Two platforms, same 60-second video, totally different results
You can shoot one short-form video and post it to both YouTube Shorts and Instagram Reels. Same content. Same caption. The results will be wildly different. After two years of watching agents test this, I have opinions.
How they're different (the actual differences, not the marketing fluff)
Discoverability. YouTube Shorts gets shown to strangers more aggressively. Reels favors people who already follow you, somewhat. Net effect: Shorts is better for finding new audiences. Reels is better for talking to your existing one.
Search. YouTube is a search engine. People look up "homes in [neighborhood]" on YouTube. Almost nobody searches Instagram. If your content answers questions, YouTube wins.
Saturation. Reels is crowded. Every realtor and their cousin is posting there. YouTube Shorts has fewer realtors. Less competition for the same audience.
Lifespan. A Reel gets most of its views in the first 48 hours. A YouTube Short can keep racking up views for months. I have agents whose Shorts from 14 months ago still bring in DMs every week.
Audience age. Reels skews 18-35. Shorts is broader, but trends slightly older. For real estate, where buyers are usually 30+, Shorts maps better to your actual customer.
Where Reels still wins
Local discovery. If someone in your city watches one of your Reels and likes it, the Instagram algorithm tends to show your other Reels to other people in your city. The geo-targeting is quietly good.

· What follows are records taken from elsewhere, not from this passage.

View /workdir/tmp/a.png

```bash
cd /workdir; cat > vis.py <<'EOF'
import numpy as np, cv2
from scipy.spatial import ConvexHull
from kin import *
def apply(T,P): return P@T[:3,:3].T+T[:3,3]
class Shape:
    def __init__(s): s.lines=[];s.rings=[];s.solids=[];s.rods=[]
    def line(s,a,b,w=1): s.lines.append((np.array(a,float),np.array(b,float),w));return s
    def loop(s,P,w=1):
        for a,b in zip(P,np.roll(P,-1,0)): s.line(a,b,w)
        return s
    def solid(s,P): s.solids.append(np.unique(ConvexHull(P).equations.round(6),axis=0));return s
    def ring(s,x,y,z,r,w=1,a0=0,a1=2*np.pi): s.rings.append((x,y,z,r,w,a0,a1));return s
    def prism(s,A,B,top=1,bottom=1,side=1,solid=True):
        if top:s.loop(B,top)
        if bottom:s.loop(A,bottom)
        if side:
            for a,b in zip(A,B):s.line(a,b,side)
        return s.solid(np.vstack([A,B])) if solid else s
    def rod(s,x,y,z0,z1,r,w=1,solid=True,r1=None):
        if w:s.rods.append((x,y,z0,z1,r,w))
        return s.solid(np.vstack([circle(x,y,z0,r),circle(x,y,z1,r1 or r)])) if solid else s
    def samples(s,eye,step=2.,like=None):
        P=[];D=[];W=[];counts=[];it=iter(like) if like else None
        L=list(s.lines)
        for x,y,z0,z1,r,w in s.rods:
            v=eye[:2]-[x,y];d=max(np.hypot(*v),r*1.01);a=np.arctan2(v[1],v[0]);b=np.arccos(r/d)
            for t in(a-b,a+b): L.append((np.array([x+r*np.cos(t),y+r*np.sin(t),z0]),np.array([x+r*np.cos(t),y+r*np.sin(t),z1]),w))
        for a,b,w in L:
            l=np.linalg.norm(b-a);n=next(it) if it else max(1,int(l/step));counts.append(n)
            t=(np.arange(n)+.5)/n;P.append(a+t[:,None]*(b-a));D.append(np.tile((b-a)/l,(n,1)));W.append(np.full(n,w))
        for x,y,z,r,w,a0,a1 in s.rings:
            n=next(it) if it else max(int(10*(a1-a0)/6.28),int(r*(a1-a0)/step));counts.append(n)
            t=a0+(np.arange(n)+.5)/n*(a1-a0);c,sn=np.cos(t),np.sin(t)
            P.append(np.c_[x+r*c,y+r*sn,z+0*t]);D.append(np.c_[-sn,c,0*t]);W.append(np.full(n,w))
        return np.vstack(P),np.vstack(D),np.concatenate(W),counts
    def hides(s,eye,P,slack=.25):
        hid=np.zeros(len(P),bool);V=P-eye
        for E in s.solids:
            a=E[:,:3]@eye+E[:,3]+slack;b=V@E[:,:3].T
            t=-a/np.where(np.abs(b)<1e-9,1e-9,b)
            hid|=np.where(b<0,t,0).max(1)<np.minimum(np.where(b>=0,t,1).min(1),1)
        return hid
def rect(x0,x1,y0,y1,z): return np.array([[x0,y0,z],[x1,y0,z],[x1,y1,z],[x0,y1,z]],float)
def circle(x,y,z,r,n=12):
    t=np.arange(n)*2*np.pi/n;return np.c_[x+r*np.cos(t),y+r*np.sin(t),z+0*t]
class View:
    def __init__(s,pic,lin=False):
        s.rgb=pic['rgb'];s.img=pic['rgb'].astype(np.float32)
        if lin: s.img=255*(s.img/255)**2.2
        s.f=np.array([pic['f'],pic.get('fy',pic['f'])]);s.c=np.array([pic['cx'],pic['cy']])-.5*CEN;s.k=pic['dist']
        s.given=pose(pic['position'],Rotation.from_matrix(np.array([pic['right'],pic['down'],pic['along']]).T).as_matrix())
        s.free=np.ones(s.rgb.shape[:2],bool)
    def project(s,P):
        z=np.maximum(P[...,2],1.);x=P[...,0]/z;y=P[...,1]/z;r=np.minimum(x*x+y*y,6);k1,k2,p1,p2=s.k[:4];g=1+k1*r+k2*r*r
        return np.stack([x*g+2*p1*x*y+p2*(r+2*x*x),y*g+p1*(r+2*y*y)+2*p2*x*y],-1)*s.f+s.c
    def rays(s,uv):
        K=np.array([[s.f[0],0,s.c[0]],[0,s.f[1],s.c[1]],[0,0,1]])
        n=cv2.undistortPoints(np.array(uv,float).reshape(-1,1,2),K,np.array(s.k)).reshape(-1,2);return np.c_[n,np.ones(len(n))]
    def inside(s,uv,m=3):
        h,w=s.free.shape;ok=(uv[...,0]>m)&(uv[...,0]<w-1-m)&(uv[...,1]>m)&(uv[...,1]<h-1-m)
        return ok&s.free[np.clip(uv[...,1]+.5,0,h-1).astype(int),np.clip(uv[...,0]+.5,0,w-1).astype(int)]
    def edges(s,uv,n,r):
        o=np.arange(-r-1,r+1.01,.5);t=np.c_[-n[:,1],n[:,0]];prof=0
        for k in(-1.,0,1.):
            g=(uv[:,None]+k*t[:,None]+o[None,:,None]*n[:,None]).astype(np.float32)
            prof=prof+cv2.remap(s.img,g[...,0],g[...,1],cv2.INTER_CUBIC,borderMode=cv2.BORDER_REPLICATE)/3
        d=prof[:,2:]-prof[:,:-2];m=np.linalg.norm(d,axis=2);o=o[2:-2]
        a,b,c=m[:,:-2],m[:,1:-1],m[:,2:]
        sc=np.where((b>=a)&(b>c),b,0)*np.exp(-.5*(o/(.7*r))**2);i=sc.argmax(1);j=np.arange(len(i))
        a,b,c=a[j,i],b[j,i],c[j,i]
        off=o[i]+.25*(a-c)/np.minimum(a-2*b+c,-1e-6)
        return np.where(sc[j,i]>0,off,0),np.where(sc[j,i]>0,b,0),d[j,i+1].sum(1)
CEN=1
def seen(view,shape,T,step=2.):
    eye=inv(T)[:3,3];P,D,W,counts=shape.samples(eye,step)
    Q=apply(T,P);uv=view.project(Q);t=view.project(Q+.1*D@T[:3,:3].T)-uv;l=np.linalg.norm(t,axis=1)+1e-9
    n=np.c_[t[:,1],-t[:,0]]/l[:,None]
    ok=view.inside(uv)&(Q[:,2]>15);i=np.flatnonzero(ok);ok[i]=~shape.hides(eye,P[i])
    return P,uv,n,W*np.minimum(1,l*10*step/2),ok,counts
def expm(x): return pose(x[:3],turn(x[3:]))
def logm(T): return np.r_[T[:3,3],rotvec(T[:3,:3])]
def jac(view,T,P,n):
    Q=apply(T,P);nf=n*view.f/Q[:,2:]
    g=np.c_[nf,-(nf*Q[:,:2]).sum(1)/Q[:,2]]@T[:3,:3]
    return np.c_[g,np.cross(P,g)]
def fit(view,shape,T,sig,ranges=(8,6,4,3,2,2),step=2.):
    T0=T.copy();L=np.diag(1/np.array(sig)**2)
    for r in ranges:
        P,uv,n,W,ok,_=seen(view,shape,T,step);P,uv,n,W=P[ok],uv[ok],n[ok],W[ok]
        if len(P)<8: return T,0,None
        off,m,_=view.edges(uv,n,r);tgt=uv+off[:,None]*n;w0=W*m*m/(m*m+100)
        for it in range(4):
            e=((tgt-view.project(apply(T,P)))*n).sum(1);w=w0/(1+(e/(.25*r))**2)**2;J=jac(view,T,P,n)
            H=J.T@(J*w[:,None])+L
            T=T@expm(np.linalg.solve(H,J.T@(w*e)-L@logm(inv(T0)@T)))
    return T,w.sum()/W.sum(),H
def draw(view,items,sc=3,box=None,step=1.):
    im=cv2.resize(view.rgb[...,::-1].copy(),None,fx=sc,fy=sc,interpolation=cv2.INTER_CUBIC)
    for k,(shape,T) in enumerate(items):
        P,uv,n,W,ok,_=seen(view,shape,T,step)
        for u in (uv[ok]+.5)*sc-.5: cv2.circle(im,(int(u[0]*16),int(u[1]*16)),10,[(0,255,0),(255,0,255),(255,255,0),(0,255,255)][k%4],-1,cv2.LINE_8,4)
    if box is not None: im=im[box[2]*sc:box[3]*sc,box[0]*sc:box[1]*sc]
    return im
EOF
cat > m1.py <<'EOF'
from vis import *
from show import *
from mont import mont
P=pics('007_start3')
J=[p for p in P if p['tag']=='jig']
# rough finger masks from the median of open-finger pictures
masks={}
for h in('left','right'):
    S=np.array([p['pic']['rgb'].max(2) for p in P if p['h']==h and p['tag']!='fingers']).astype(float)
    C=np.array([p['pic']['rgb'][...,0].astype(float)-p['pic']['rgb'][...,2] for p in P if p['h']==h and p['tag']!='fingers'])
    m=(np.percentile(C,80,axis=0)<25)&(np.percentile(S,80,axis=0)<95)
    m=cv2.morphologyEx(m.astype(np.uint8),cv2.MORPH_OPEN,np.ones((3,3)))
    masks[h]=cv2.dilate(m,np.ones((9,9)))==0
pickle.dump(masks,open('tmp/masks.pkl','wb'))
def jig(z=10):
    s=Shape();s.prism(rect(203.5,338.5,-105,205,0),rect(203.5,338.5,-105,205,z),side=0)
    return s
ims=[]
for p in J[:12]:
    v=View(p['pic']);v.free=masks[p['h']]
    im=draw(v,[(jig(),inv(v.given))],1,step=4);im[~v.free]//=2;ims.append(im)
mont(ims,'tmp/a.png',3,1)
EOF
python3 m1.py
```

DMs. Way easier to get a Reel viewer to slide into your DMs than a Shorts viewer. Instagram's whole UX is built around messaging.
Story integration. You can share a Reel to your Stories and reach your existing audience again without re-posting. YouTube doesn't have that loop.
Where Shorts still wins
Long-tail traffic. Like I said, those views keep coming. Months later. Years later.
SEO crossover. A YouTube Short can rank in regular Google search results. That's huge for "what is escrow" type educational content.
Cross-promo to long-form. If you also do longer videos, Shorts feeds people into them. Reels has nothing like that.
Less algorithm whiplash. YouTube's algorithm is calmer. Reels can decide overnight your content isn't worth showing anymore. YouTube tends to stay consistent.
What I'd actually do
Post to both. The marginal cost is zero, you already shot the video. Use the same hook, same visuals, but tweak the caption for each platform. Reels: shorter, more emoji, more conversational. Shorts: more keyword-aware, more search-friendly.
If you can only pick one, pick based on your goal:
- Trying to grow a local audience and get DMs? Reels.
- Trying to build a long-term content asset that brings in leads in 12 months? Shorts.
- Trying to actually do this and you're not sure? Shorts. Less competition, longer payoff.
One thing nobody talks about
Whichever platform you pick, the comments are where the leads come from. Not the views. Comments. People who comment are 10x more likely to engage with you than people who just watch. Reply to every comment. Ask follow-up questions. That's where the real estate lead gen actually happens.
The boring truth
The platform doesn't matter as much as people think. The agents who win at short-form video are the ones who post consistently for 6+ months on either platform. The agents who lose are the ones who try Reels for two weeks, then switch to Shorts for two weeks, then quit.
Pick one. Or pick both. But pick a calendar and stick to it. That's the actual answer.